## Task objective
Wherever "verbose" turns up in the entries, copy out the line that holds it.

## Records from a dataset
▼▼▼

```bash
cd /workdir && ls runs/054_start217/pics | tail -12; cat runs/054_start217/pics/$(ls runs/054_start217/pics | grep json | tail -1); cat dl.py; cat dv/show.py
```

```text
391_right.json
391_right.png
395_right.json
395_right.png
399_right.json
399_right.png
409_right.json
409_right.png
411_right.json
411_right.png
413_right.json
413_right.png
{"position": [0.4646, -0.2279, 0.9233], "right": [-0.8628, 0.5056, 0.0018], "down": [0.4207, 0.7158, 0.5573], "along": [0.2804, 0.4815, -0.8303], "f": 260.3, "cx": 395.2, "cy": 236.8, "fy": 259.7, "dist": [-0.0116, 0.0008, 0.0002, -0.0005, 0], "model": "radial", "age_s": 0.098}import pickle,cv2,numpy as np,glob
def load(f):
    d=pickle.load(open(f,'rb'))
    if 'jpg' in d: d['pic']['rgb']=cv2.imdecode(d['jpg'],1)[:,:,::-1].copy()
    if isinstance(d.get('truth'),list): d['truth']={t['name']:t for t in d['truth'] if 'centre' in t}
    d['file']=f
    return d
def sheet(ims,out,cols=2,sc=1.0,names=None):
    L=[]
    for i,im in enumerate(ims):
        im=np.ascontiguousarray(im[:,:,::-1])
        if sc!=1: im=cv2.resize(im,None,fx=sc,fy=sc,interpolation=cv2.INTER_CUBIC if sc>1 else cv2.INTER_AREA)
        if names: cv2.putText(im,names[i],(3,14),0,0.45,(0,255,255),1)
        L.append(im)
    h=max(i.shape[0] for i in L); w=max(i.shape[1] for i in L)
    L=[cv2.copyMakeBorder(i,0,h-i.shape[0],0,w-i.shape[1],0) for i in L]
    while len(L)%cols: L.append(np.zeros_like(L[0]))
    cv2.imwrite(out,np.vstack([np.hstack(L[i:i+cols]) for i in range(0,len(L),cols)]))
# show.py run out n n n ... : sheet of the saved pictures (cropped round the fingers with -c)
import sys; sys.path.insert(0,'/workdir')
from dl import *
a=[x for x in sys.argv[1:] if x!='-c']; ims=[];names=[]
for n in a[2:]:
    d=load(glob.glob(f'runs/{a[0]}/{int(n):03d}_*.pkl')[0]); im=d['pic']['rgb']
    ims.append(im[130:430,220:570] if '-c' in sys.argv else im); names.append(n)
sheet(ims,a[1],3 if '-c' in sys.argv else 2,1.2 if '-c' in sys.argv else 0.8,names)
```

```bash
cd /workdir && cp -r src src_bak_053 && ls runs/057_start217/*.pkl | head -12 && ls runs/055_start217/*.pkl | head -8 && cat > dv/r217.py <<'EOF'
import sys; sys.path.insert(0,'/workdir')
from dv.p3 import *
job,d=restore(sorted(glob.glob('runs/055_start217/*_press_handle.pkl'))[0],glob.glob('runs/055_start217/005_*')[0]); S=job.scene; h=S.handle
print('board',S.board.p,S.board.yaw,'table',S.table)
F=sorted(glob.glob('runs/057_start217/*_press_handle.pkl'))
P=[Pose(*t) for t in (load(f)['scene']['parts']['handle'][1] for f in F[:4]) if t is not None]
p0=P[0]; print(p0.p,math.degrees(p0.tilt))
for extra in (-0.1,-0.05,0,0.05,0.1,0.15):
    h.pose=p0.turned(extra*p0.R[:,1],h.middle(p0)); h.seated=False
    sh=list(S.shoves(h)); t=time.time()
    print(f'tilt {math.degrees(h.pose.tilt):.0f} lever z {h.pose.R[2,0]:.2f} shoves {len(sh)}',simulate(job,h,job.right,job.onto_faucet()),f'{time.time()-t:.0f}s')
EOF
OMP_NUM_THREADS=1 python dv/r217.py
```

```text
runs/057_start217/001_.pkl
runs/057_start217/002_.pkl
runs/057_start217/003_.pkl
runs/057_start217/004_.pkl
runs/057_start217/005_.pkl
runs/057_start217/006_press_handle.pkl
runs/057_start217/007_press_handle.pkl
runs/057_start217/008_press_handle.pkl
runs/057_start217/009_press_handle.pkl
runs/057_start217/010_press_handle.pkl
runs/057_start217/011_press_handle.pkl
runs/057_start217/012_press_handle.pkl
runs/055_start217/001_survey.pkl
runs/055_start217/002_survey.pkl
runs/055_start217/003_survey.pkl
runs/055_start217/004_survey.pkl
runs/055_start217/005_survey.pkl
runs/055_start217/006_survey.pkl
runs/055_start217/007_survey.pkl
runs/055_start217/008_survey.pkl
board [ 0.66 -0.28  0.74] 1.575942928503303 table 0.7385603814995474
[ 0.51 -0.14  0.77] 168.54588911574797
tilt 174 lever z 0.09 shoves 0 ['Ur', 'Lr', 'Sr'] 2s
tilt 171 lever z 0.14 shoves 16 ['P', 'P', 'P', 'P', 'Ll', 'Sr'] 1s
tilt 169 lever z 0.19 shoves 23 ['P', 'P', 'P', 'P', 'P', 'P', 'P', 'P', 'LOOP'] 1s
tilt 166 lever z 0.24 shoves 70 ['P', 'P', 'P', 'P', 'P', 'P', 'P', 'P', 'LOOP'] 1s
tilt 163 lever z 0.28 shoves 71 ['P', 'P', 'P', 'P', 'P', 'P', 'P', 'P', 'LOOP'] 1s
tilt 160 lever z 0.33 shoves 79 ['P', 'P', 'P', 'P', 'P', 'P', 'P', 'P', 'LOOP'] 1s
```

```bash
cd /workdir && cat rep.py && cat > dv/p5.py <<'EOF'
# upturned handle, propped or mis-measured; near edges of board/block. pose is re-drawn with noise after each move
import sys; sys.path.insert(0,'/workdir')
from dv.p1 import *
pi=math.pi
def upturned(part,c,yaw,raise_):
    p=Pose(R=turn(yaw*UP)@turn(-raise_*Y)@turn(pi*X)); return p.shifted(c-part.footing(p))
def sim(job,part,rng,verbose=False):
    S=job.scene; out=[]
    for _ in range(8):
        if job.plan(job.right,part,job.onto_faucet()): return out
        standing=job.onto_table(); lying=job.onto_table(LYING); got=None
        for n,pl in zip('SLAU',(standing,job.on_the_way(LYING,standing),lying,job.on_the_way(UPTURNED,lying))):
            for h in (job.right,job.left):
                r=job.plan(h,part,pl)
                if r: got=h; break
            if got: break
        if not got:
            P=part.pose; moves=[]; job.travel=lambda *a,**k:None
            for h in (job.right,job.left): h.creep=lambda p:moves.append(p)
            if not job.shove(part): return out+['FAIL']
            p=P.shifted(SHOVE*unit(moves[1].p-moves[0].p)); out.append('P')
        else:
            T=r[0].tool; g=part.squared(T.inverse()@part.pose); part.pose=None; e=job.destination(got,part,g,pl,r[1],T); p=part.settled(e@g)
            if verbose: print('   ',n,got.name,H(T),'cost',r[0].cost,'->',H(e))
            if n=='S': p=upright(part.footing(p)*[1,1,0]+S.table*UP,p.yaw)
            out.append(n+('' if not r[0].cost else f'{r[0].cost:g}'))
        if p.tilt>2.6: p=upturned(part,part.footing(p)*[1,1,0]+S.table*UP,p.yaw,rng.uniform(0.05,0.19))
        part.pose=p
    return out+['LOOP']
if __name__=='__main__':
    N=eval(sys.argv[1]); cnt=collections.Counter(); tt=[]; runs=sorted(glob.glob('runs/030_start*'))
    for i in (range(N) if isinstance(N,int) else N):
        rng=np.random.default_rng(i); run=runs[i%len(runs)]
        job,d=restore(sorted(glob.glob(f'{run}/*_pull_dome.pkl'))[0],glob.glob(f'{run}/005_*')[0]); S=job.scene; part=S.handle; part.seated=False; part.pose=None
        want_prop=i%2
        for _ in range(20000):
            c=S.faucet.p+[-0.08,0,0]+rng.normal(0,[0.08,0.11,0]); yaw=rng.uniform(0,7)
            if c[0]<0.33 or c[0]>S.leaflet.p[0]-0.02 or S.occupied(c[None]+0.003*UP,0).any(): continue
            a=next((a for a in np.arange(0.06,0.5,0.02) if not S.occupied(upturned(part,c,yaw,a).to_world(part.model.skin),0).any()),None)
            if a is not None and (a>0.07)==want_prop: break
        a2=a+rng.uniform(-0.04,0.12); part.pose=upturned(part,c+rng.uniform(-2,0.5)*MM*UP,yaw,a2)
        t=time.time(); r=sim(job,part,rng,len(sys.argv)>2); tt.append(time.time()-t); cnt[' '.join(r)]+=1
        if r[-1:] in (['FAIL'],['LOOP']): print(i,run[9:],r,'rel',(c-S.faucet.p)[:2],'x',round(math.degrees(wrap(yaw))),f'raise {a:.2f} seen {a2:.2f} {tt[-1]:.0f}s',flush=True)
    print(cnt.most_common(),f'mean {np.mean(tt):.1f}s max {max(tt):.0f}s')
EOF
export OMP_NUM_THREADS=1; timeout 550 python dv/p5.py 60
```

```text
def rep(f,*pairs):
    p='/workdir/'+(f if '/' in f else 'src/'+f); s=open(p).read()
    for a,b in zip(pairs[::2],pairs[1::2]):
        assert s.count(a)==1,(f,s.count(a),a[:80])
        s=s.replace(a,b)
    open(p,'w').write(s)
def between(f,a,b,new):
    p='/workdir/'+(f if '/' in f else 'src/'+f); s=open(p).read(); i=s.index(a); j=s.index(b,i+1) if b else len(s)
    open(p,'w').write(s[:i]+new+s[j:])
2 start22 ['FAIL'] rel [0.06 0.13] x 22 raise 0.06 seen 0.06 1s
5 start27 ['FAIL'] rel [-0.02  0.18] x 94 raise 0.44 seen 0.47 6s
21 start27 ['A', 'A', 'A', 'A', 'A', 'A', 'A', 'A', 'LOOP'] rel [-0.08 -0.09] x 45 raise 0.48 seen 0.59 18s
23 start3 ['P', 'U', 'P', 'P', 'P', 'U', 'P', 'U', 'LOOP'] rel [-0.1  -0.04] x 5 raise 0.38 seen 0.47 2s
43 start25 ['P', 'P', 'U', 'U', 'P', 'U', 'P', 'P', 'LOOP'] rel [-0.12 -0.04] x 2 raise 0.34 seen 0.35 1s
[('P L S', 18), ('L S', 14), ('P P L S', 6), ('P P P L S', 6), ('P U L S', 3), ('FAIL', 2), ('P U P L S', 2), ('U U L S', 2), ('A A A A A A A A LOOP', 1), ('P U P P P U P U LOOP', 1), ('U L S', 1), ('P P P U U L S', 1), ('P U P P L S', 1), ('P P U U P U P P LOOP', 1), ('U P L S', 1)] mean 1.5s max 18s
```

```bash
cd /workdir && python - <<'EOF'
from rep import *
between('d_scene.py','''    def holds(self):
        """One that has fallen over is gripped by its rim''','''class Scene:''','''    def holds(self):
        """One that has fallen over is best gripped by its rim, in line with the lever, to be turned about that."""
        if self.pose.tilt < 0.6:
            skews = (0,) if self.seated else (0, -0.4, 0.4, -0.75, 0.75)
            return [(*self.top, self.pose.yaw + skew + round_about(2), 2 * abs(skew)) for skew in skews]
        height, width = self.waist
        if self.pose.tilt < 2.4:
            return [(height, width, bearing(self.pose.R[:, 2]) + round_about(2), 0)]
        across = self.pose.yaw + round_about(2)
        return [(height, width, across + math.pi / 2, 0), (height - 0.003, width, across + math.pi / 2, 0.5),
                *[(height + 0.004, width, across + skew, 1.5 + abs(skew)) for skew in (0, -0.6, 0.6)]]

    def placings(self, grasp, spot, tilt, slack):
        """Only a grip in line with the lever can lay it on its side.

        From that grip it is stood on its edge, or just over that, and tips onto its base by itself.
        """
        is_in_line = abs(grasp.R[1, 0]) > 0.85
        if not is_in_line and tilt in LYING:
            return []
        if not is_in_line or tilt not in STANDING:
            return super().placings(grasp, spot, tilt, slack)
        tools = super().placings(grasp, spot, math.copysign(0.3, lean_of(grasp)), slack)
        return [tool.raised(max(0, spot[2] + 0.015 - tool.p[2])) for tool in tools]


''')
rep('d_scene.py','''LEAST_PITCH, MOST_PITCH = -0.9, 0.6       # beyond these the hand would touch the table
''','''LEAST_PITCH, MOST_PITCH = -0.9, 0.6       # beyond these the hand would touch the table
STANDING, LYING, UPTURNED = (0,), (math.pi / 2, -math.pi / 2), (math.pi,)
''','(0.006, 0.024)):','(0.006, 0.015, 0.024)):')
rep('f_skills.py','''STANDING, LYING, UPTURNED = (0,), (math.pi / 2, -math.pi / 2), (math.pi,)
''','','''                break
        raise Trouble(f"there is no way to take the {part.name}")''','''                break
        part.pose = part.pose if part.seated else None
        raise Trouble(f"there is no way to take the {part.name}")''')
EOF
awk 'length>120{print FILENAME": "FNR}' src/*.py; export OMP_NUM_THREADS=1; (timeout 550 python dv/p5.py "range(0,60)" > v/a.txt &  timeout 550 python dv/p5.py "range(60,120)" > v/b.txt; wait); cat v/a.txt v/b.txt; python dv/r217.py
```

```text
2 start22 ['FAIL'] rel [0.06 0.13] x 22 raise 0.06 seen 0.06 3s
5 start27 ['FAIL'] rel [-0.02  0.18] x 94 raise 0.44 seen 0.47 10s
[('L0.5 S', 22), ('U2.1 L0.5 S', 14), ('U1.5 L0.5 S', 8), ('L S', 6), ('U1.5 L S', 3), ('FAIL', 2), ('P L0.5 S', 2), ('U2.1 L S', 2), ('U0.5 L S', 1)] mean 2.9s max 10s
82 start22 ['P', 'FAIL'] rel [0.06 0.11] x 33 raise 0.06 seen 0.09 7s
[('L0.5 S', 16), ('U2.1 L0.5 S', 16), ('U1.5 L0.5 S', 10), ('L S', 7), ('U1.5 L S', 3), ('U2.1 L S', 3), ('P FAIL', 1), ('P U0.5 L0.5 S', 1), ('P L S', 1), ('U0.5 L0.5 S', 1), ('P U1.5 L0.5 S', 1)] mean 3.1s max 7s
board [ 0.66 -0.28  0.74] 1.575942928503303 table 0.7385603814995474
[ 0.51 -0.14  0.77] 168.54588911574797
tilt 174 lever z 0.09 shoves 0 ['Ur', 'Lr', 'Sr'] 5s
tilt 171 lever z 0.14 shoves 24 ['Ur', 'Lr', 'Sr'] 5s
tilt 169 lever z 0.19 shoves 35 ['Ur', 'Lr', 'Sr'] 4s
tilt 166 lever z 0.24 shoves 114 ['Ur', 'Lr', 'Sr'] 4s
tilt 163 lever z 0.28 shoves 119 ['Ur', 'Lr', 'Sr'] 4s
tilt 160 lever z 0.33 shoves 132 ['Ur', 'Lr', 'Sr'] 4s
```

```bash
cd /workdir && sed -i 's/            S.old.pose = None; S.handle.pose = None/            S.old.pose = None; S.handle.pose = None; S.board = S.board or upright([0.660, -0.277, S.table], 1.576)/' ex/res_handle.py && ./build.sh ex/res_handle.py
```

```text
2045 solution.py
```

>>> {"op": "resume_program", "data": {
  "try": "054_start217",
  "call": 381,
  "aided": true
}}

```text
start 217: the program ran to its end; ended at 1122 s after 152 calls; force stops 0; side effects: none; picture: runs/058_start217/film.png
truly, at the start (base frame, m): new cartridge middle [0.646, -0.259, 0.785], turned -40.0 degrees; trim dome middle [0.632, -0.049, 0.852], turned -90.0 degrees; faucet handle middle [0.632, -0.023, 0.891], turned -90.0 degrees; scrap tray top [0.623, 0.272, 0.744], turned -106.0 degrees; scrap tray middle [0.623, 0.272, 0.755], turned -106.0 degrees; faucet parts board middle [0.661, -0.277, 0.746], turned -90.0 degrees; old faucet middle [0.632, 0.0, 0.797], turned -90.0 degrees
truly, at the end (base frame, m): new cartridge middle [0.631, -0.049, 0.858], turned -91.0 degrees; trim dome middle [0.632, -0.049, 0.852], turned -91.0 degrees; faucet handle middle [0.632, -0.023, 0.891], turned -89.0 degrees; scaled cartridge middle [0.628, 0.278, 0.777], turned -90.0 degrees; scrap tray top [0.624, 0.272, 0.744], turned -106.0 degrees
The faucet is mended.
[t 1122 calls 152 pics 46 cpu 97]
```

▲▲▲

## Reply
def sim(job,part,rng,verbose=False):
            if verbose: print('   ',n,got.name,H(T),'cost',r[0].cost,'->',H(e))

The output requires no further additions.